August 29, 2007

NBC: Selling Out America’s Teens, One Tiara at a Time

Miranda Spencer watches the “Miss Teen USA” pageant on NBC so you don’t have to.

Never mind that today’s “Miss Teen USA” pageant sets feminism back 40 years, back when airlines had slogans like, “I’m Kimberly. Fly me!” Or that, creepily enough, you can buy photos of the bikini-clad high schoolers on the pageant website. These young women are being proferred as role models.

I can only think of my spunky, whip-smart 12-year-old cousin Jenny, and hope her TV was broken last night. She doesn’t need to know that in a few years she’ll be old enough for NBC to pimp her out to America.

The photo part kills me. The pageant website also presents a list of beauty tips that seems to miss its demographic: Who knew so many teens needed help reducing the appearance of cellulite?

And yet it ends with this ironic tip: “Always be true to your inner voice. It’s your personality, strength, accomplishments, intelligence, and self-confidence that will radiate from within and make the world notice the extraordinary you!”

Oh, we only wish.


6 Responses to “NBC: Selling Out America’s Teens, One Tiara at a Time”

  1. Chris Says:

    How can they justify selling the pictures? These girls are underage. I can’t think of any reasons why they should be selling them!!! Clearly, making money knows no boundaries. I am disgusted.

  2. Margie Says:

    I really hate those beauty pageants, and I love when something scandalous happens. Vanessa Williams in her nude photos, the party girl that Trump “saved,” Miss Vegas did something sexually scandalous, and so did New Jersey. Then we have the geography queen bee that is posted on You Tube. I thought these girls were trying to win scholarships for college?

    I think the idea of winning money for college is a great idea, but I really think they should reevaluate how the contestants are chosen. Perhaps, looking for well-rounded women is a better idea. Let’s look at their GPA’s (measure IQ instead of their waistline), other talents, community involvement, and beauty too, but in a healthy, natural way like inner beauty that they profess. Perhaps it should be be changed from a beauty pageant to a merit pageant.

  3. Xtina Says:

    On youtube.com there is a clip of one of the young women, I belive from South Carolina, having a bit of a semantic struggle with a question given her. The object of the clip is to make fun of the beautiful young woman’s stupidity, and the comments left are acid and hard to take if you have any feeling for our young women at all.

    I posted my own response back, but I’m sure it will be lost in the fray soon. But it went something like this: You have interest in this show because it affords you a look at young women in scanty clothing. They say what they have been trained to say, that, through marketing research and the control of the people who own and operate the pageant, is supposed to be what America wants to hear coming out of the mouth of a young girl verging on her womanhood. I don’t think they are very interested in hearing what she really has to say, especially if it has anything to do with confusion over what her value really is in society, or what “chaste” means to her. It is so cynical, and it is a living conflicted message. What are your options for “being” in that pageant anyway? You are a dog and you’re stupid. You are a dog and you’re smart. You are beautiful and stupid, or you are beautiful and say what we want you to say. It’s sad.

  4. Isabelle Says:

    I was flipping through the channels that night and couldn’t believe what I was seeing when I happened on this.

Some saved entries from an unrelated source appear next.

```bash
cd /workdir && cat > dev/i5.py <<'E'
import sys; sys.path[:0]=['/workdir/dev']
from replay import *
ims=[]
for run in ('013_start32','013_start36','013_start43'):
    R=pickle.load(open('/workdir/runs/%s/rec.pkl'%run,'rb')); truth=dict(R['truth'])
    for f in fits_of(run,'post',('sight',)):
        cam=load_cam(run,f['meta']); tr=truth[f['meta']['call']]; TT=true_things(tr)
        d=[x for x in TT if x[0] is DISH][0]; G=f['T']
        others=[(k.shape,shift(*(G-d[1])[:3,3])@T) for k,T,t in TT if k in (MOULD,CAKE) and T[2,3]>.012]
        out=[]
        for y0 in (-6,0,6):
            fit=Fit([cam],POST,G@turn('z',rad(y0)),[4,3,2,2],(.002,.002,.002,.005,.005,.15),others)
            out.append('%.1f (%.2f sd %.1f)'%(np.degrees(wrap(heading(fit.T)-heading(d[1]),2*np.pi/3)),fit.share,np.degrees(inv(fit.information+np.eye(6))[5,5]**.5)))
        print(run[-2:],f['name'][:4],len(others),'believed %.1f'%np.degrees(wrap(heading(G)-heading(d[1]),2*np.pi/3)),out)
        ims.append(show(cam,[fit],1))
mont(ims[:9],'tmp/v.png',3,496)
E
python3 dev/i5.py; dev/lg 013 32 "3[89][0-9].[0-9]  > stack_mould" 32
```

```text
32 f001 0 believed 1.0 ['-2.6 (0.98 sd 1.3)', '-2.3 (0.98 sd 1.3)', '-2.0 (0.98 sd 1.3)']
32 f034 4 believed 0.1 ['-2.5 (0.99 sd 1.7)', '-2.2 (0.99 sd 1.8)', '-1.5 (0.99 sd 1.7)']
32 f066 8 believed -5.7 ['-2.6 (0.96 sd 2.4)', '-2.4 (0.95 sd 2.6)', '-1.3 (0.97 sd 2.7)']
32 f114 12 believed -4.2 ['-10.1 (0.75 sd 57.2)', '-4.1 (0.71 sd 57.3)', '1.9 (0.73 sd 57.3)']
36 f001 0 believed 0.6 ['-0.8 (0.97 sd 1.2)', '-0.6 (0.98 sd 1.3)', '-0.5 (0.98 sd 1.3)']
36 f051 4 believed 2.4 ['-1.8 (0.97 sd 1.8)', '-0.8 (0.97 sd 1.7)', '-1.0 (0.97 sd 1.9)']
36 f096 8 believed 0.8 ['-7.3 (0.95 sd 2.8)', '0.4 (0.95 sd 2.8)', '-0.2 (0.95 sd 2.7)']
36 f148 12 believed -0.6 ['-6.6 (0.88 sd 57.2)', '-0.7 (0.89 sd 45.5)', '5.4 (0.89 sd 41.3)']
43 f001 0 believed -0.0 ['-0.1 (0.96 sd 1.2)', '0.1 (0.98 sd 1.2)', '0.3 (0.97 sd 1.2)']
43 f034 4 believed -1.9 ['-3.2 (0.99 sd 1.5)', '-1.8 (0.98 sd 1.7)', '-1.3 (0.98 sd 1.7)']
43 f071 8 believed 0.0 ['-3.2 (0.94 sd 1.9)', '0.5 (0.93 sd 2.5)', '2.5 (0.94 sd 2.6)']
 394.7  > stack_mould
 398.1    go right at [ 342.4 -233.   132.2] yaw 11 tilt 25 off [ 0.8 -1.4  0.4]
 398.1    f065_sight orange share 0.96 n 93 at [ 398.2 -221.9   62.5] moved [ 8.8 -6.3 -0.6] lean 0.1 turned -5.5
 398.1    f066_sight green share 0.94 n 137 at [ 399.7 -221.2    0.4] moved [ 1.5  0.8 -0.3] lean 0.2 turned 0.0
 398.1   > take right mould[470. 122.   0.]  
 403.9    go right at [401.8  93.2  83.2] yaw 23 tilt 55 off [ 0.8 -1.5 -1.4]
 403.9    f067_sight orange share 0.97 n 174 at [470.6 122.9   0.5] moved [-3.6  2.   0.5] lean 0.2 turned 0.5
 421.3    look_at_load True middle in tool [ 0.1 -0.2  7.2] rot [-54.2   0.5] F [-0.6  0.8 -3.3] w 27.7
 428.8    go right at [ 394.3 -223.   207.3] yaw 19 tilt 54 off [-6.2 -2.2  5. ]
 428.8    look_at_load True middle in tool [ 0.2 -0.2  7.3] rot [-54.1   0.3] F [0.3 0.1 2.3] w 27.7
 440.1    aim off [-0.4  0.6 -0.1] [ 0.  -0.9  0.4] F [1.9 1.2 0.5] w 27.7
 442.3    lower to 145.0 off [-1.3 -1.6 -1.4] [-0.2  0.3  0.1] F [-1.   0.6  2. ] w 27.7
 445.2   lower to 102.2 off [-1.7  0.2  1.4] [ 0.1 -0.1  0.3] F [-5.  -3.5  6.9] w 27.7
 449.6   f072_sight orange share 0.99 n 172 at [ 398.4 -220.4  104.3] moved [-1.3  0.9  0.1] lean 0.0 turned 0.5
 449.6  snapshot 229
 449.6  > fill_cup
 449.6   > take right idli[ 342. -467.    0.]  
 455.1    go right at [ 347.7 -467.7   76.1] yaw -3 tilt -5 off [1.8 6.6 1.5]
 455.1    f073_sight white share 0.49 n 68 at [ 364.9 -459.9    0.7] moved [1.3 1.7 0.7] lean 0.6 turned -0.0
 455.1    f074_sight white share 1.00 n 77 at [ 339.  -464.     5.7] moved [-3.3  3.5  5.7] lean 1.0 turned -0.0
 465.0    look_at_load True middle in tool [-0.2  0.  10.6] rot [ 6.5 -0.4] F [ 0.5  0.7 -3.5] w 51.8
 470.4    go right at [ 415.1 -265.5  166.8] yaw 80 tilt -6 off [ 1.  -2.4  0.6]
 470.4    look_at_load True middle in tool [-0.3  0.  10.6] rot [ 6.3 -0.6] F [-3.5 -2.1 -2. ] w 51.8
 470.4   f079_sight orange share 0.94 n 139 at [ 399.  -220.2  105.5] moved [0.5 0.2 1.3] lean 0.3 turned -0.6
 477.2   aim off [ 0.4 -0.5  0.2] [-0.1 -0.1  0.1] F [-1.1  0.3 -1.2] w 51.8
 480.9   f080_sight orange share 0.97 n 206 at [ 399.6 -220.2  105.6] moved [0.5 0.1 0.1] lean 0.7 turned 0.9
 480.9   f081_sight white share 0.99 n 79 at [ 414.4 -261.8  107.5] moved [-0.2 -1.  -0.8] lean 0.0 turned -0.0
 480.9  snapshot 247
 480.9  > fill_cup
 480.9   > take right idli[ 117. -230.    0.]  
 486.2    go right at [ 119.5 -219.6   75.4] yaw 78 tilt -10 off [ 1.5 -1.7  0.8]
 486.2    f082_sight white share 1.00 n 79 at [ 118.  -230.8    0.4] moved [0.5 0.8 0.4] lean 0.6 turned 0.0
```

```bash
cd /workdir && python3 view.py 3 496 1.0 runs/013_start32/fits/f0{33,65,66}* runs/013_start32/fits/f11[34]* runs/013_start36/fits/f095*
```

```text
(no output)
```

    Where is the public’s outrage? The feminist critique? The news stories in the paper blasting this?

  5. Miranda Spencer Says:

    Thanks for linking to me, Christine. I noticed that poor Miss South Carolina’s tongue-tripping made it all over the internet and satirical mainstream TV shows. She even got to come on “Today” and redact her pageant answer and replace it with a more sensible one. Clearly we are both horrified and amused when we see the dumb-chick stereotype come to life.

    One thing I forgot to mention in my original post at WIMN: The Miss Teen USA pageant had no talent competition. Even Miss America has that. Clearly, MTUSA is just about as bad as it gets these days!

  6. Lara Says:

    Forgive my ignorance, but does anybody really watch beauty pagents anymore? I would think that with the emergence of reality TV and Girls Gone Wild that viewers have gotten used to seeing young women debase themselves for so much less than college tuition.